In retrospect, everything that happened to you and your family, was this, do you think, part of your plan coming in?
It seems that on the other side, we do have a great deal, because we’re creators, in choosing where we will be born. I know someone said to me, “I didn’t choose my parents,” but we do. I’m not dominant in my thinking about any of this, but it appears that we choose the situation we want to be in. In order to get the whole picture, some of it may not be what we’d really want to have, but pretty much. It seemed that what Pisti wanted to relate to us is that what the earth needs more than anything else is to know that we are immortal.
The old worldview is that when you’re dead, you’re dead. You’re nothing. You’re a fluke of nature. You have no meaning. This has to be dissolved. It seems that he made it pretty clear that we were not only playing this game here but in parallel worlds. Many children are dying young, but the parents are so desperate that they connect with them. In this way, we are individually connecting to the spirit world because that was severed. We have been desperately ill as a result of it.
I see this knitting it back together through individuals who are losing their loved ones. They’re longing. There is that love to connect to that other dimension that we are knitting our dimensions back together. Dreams and experiences help us, and so many people are having them. I think we did plan this. In fact, they gave me a little lesson about, “We’re always here. When you love, we’re all in the heart. There’s no way you can get rid of us.” They were being funny, like, “If you wanted to, you couldn’t.” I feel that presence constantly in whatever I’m doing. I don’t feel that separation anymore.
That’s nice. You must never get lonely.
For many times, I was alone, and I thought, “I never feel alone,” and that’s good. That’s a good thing because there are many old people I know who are alone, and it’s a desperate situation.
Finding Out More About Dr. Kovacs
People who are reading this interview will want to know a little bit more about you, how to get a hold of you, and what you’re doing. They want to know where to buy your books. Could you tell us how people can find out more about you and your work?

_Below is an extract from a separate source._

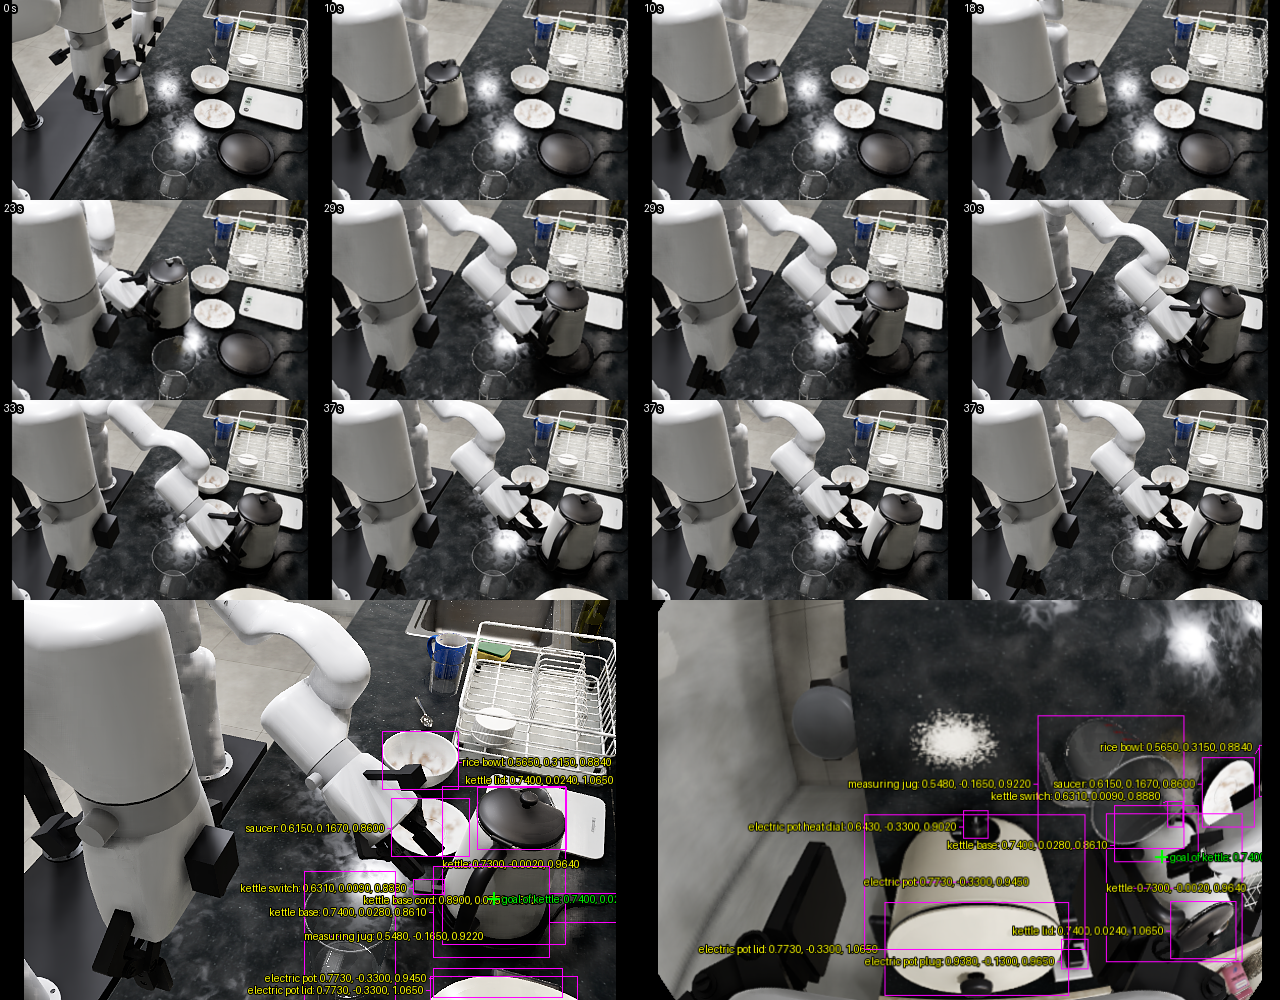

Yes. Thanks to Kimberly in The Kamlak Center. One can go there. It’s Kamlak.com. There are articles there. There are podcasts and webinars. You can buy books from there as well. Also, my email number is there. I am very open to people writing if they have questions. They do that often. Mainly, you can get all the information from The Kamlak Center.
The Miracle of Death and Merchants of Light are your two books?
Yes.
They’re available on Amazon also, right?
Yes. They’re available on Amazon and anywhere that books and eBooks are sold. There are eBooks as well. You can buy them anywhere. If you want it signed, then if you get it from The Kamlak Center, I’m happy to do that.
Thank you so much for your time. That was very informative.
Thank you. I enjoyed talking with you.